Contoh di Indonesia:
Pelaksanaan di Indonesia pada prinsipnya mengakui supremasi hukum internasional, tetapi tidak
berarti bahwa kita begitu saja menerima hukum internasional. Sikap kita terhadap hukum internasional
di tentukan oleh kesadaran akan kedudukan kita dalam masyarakat internasional yang sedang
berkembang. Sebagai bagian dari masyarakat internasional maka Indonesia mengakui keberadaan
Hukum Internasional, tetapi bukan berarti hukum nasional harus tunduk pada hukum internasional.

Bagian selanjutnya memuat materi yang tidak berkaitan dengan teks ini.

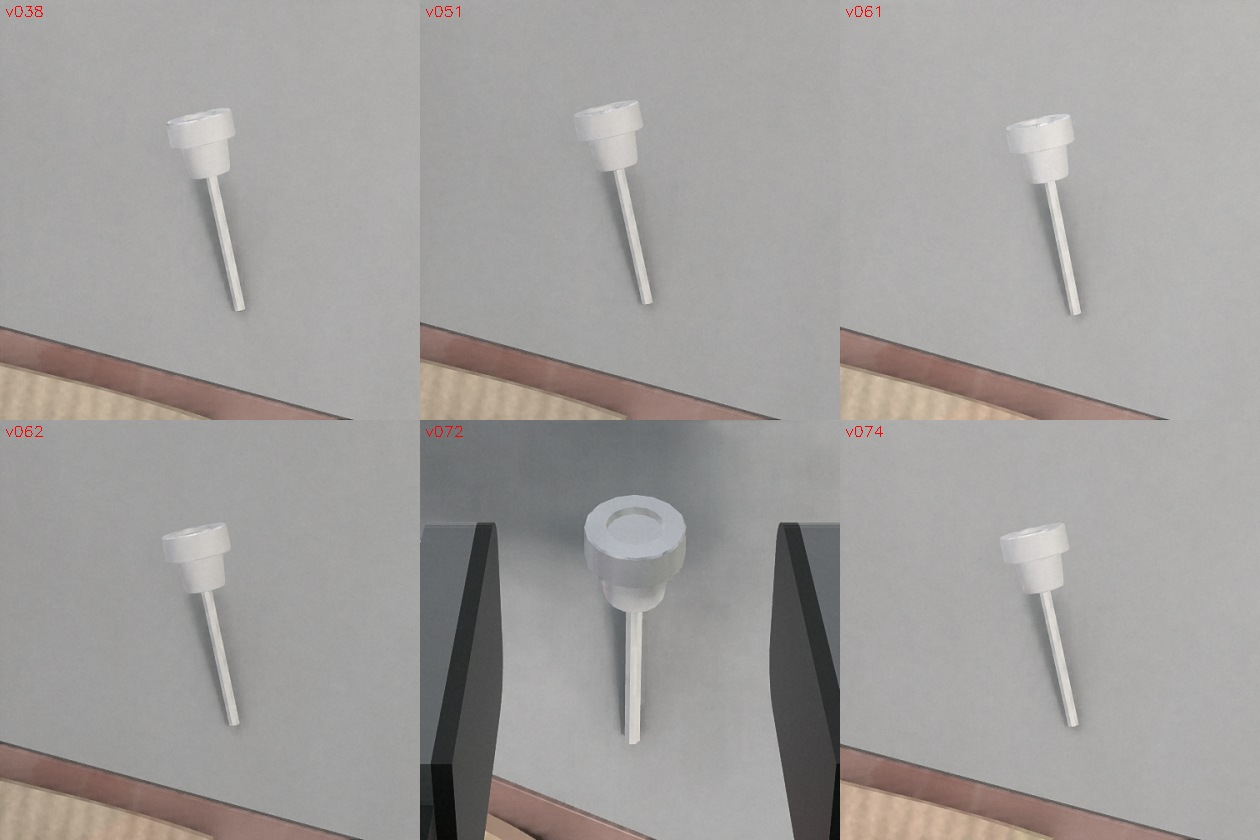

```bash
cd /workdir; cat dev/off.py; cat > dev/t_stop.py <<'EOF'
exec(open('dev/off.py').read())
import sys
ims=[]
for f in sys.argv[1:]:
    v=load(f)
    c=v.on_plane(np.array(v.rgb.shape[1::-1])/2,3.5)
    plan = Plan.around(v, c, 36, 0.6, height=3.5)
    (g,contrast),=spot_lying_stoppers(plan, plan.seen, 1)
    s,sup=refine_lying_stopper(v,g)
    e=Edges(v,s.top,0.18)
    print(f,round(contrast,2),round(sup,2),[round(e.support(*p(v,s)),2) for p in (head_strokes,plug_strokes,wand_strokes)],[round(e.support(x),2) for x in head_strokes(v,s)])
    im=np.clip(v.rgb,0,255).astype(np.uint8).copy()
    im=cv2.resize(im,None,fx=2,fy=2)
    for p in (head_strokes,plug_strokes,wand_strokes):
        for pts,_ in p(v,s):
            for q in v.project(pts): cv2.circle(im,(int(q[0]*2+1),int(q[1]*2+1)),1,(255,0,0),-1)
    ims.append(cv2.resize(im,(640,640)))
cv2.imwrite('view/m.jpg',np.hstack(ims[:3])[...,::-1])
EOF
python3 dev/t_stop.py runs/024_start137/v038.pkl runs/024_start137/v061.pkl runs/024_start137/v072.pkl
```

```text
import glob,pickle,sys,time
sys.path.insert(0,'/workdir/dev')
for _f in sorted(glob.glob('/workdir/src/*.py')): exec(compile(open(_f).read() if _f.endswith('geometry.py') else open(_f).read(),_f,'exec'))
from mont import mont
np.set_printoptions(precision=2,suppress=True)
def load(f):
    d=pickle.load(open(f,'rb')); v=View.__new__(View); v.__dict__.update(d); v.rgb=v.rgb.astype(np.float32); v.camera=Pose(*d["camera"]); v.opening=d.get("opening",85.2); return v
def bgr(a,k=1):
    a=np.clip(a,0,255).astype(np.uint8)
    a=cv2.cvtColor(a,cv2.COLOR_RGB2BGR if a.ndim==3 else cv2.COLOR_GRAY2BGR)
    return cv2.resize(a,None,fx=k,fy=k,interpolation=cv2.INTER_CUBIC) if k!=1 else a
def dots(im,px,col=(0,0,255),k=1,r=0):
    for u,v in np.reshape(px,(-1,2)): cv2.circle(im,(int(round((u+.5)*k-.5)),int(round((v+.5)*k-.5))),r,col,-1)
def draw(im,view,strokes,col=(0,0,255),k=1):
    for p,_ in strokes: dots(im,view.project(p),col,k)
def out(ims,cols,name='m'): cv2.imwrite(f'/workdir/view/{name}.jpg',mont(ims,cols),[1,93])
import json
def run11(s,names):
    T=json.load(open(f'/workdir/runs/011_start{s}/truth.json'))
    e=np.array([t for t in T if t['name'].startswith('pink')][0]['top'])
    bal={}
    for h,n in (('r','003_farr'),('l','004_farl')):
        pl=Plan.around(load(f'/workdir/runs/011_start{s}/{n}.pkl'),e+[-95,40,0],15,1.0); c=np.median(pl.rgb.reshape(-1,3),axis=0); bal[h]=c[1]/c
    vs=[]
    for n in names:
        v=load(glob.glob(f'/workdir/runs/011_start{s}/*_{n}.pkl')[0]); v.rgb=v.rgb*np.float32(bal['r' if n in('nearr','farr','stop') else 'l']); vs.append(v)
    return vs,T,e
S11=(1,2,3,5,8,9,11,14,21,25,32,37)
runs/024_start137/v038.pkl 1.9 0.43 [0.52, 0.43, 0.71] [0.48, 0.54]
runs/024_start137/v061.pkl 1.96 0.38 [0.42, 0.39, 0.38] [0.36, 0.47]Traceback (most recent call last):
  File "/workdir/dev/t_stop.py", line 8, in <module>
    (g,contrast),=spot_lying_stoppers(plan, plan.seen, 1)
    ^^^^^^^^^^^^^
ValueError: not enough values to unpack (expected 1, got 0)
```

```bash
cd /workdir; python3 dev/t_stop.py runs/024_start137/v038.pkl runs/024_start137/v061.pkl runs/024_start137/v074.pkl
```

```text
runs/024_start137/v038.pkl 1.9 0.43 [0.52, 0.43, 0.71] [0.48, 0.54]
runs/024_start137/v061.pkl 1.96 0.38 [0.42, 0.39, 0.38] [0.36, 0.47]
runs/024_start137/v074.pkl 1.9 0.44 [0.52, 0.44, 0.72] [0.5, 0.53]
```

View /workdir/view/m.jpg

Pada praktiknya Indonesia tidak menganut teori tranformasi, tetapi lebih condong pada sistem negara-
negara kontinental Eropa, yakni langsung menganggap diri kita terikat dalam kewajiban melaksanakan
dan menaati semua perjanjian dan konvensi yang telah di sahkan tanpa perlu mengadakan lagi
perundang-undangan pelaksanaan (implementing legislation). Praktik di Indonesia terkait dengan
keberadaan hukum kebiasaan internasional, belum menampakkan sikap yang tegas. Tetapi untuk
beberapa hal, seperti hukum kebiasaan di laut tentang hak lintas damai bagi kapal-kapal asing di laut
teritorial Indonesia, maka Indonesia menerima hukum kebiasaan tersebut. Sedangkan terkait dengan
sikap Indonesia terhadap perjanjian internasional, didasarkan pada kepentingan Indonesia dan
keterikatan Indonesia dalam perjanjian internasional tersebut.

(Dina Sunyowati, 2013:78)


Sumber hukum merupakan persoalan yang sangat penting untuk setiap bagian dari hukum manapun,
baik (hukum nasional dan hukum internasional). Dalam penyelesaian sengketa atau persoalan-
persoalan hukum, maka sumber hukum menjadi tempat diketemukannya ketentuan-ketentuan yang
menjadi dasar atau pedoman dalam menyelesaiakan persoalan tersebut. Berlakunya hukum
internasional (dalam bentuk perjanjian-perjanjian internasional) atau hukum kebiasaan internasional di
Indonesia didasarkan pada keterikatan Indonesia sebagai bagian dari masyarakat internasional dan
berlakunya prinsip pacta sunt servanda. Apabila perjanjian internasional (bilateral dan multilateral) telah
disahkan dan diratifikasi oleh Pemerintah Indonesia, maka sejak saat itu, hukum internasional berlaku
dan menjadi hukum nasional, sehingga dapat dijadikan tuntunan / pedoman dalam penyelesaian
sengketa atau persoalan hukum di peradilan nasional.